In other words, the dealing with it sounds like, “Well, it’s my job to get out there and deal
with what’s happening in the issues, or in the experience of the physical human experience. It’s
my job to deal with those, and once I deal with them, then I will feel better.” But the trouble with
that is, you can’t deal with all those issues. In other words, you can’t deal with what your friend
is calling you about. You can’t deal with what’s happening in an earthquake zone across the
world, or in a war zone across the world. These are not issues for you to deal with. You get what
we’re talking about?
And so, what it really comes down to is, “I am a vibrational receiver. And I get to set my
vibrational tone, and whatever I choose, whether I am basing it on what I am observing in my
now, what I’m remembering from my past, or what I’m imagining from my future, whether I’m
choosing past, present, or future, what I am choosing to think about is what is causing my
vibration and therefore my point of attraction.” And so, we think the habit of ignoring what
doesn’t feel good is a pretty good habit. It’s not your job to fix all that stuff. That would be like
saying, “Well, I’ve lived 50 years, and in those 50 years I’ve had a lot of hardships. And now I
have to go back and work out all of those hardships in order to approach life.”

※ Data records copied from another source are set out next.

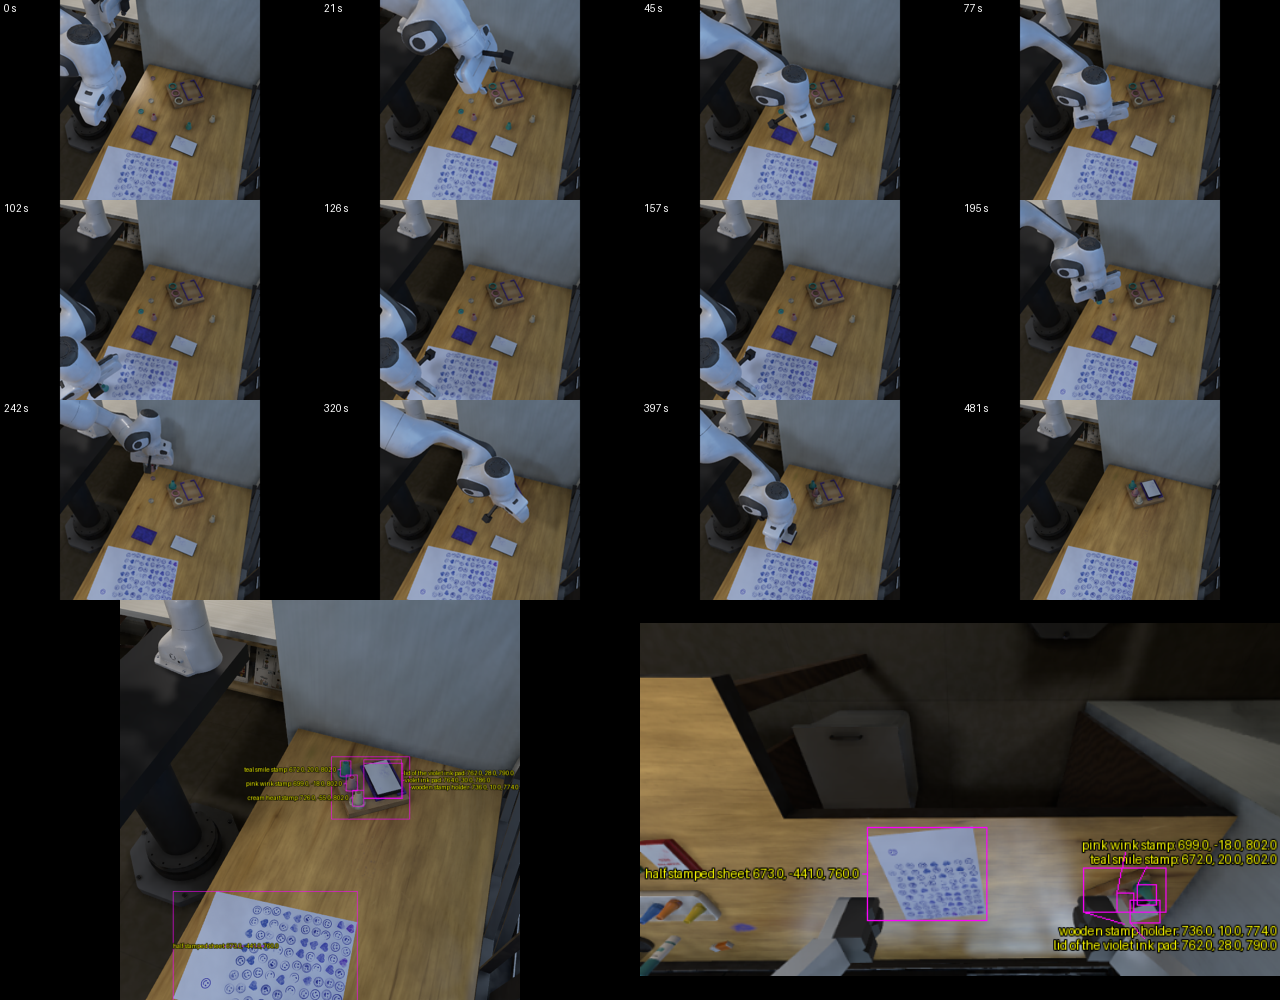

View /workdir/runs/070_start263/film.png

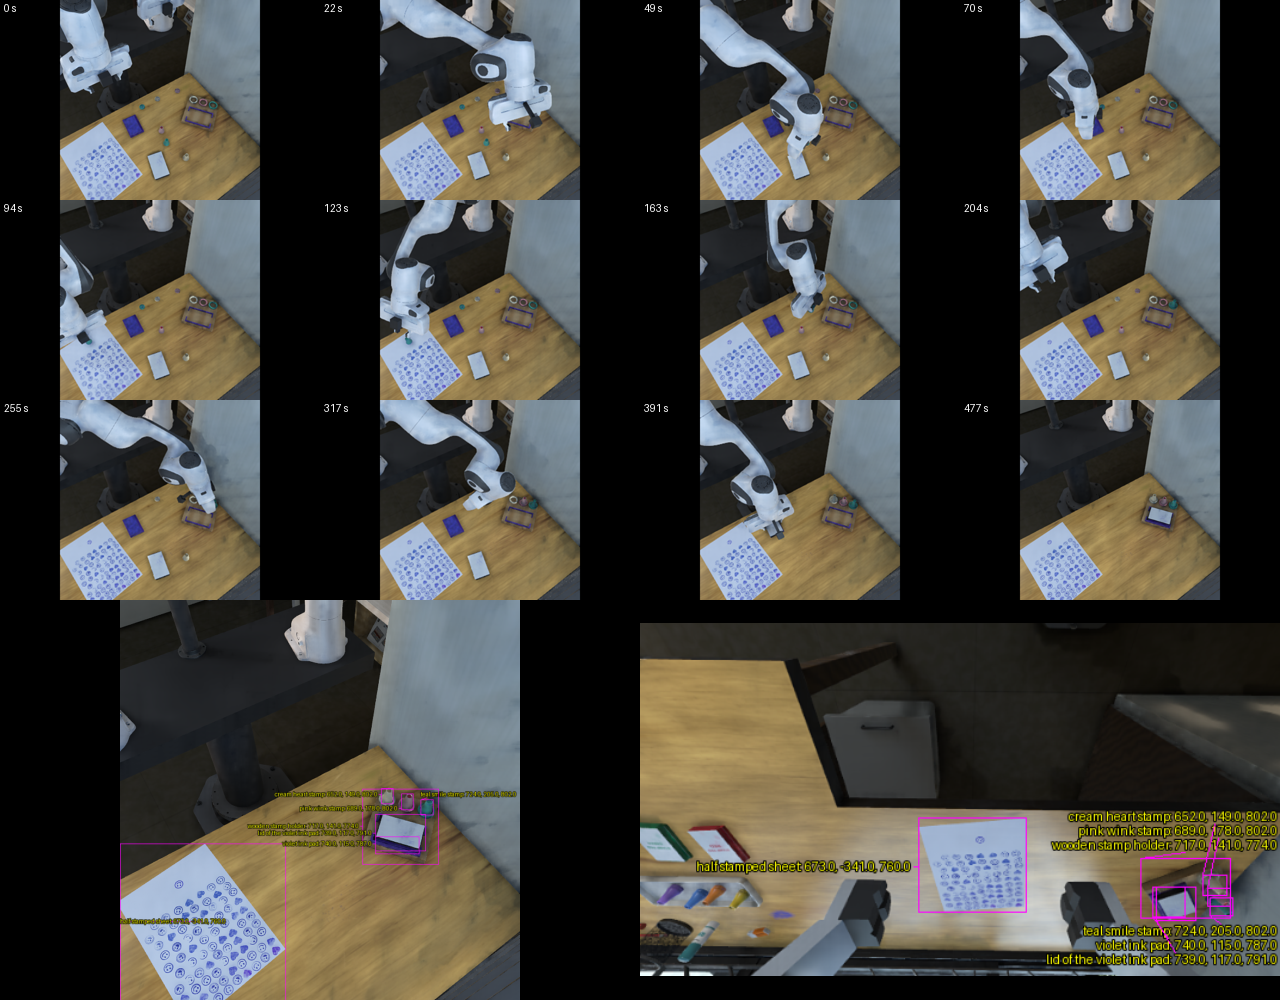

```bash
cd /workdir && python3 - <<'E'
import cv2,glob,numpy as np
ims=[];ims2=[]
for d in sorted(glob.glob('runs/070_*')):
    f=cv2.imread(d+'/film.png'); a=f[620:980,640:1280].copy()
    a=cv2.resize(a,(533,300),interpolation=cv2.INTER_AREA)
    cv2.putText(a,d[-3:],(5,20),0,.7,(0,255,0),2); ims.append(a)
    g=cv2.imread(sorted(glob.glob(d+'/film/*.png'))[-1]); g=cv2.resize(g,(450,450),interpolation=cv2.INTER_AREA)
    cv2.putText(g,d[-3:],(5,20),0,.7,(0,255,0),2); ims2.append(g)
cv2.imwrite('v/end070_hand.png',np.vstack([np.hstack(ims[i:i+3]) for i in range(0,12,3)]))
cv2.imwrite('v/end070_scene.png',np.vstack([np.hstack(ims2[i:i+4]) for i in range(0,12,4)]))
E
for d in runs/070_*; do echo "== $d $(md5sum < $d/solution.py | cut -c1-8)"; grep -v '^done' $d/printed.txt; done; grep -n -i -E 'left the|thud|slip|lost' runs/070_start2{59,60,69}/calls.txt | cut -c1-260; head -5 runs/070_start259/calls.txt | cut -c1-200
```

And we say, well, you could clean up your vibration a bit by doing that, but the whole
time you’re working through all of that, you’re holding yourself in a vibration that you don’t
have to hold yourself in. Why not stand right here in this fresh, new place, and let that contrast
do its work? By knowing those hardships, you had your rocket of desire. All you’ve got to do is
focus on the rocket of desire, and let that imagination set your new tone. And if you do that
enough, that vibration will dominate. In other words, it’s about choices. Which thought feels
better, this one or this one?
“But Abraham, you don’t understand, the desk clerk was really rude to me.” That wasn’t
the question, which feels better, this thought or this thought? “But Abraham, don’t you think
somebody should write a letter or do something about that? You really think that that should be
allowed?” Esther, that’s not the question. The question is, which thought feels better? Which
thought in all of the myriad of thoughts that you have to choose from about your life, or what
you’ve observed, or what you’ve lived, what you’re now living, what you will live, of all that
myriad of thoughts, why not just choose a thought that feels good? “Well, because I’m a realist,
and a realist says, I’ve got to wrestle that problem to the ground, and I’ve got to fix it. And if I do
it, I’ve done good work.” And we say, all you’ve done is let that problem be your excuse to not
vibrate where you now want to be. Good. [Excellent, thanks] We thought so too.